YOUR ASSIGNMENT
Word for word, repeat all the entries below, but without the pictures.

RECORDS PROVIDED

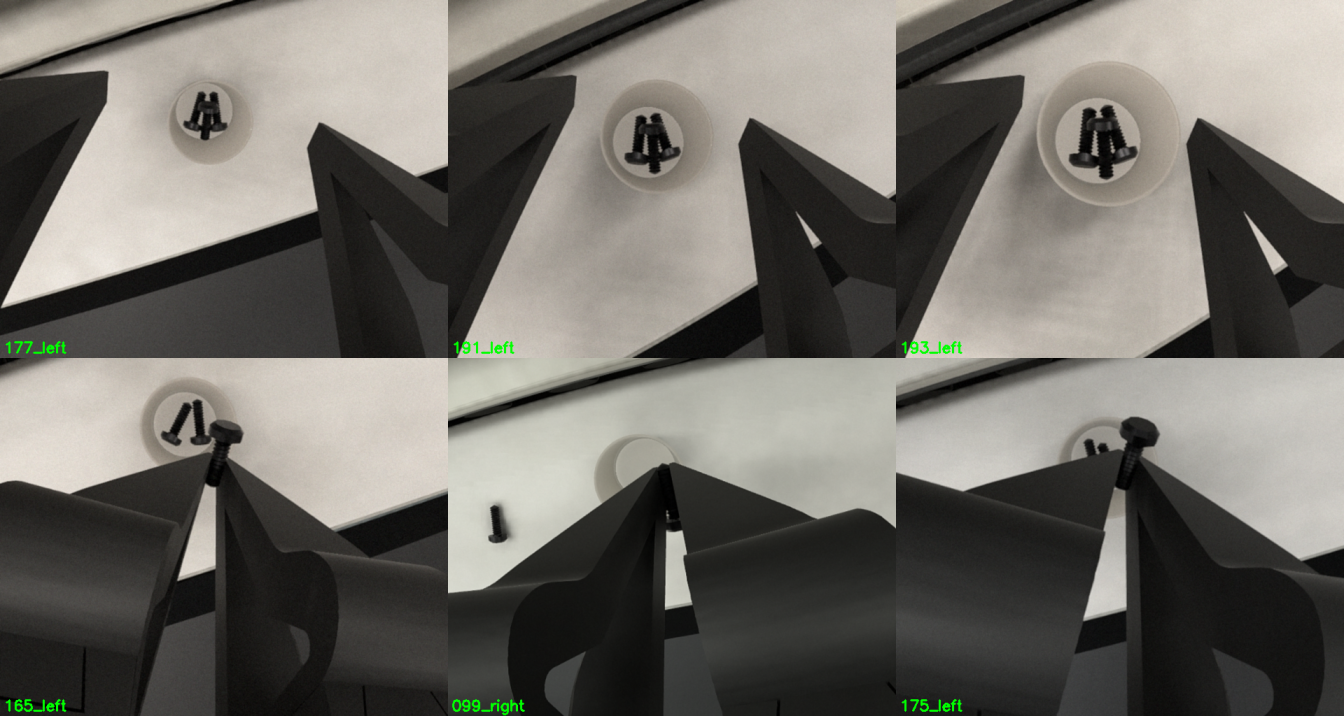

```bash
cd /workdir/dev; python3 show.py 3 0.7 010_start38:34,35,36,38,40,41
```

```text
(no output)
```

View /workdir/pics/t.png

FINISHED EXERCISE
```bash
cd /workdir/dev; python3 show.py 3 0.7 010_start38:34,35,36,38,40,41
```

```text
(no output)
```

View /workdir/pics/t.png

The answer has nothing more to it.